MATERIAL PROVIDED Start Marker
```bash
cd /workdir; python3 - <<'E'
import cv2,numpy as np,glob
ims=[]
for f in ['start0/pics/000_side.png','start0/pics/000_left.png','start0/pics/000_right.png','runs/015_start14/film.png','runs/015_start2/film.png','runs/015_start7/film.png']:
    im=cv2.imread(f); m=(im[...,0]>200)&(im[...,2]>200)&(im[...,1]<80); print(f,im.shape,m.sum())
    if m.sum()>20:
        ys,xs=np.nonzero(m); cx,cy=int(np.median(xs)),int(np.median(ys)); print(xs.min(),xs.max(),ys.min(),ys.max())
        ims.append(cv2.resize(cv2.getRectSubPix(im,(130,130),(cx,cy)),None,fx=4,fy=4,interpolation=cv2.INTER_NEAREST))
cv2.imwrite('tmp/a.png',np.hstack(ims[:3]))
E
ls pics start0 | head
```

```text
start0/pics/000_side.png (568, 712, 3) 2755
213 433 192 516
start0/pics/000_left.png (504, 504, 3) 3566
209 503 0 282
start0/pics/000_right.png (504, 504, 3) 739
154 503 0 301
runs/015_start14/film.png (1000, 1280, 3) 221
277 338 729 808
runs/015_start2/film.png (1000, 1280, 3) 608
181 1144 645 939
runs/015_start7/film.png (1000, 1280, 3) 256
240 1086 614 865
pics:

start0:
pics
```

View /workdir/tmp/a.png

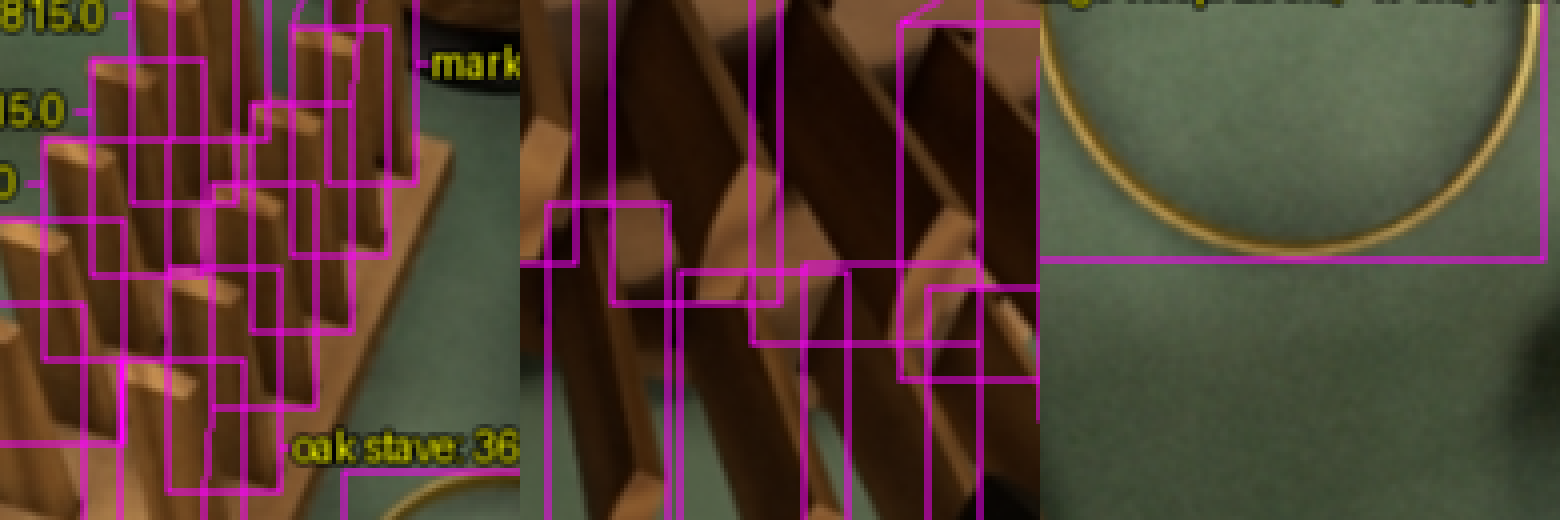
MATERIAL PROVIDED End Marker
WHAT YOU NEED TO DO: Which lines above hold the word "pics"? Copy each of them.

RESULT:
for f in ['start0/pics/000_side.png','start0/pics/000_left.png','start0/pics/000_right.png','runs/015_start14/film.png','runs/015_start2/film.png','runs/015_start7/film.png']:
ls pics start0 | head
start0/pics/000_side.png (568, 712, 3) 2755
start0/pics/000_left.png (504, 504, 3) 3566
start0/pics/000_right.png (504, 504, 3) 739
pics:
pics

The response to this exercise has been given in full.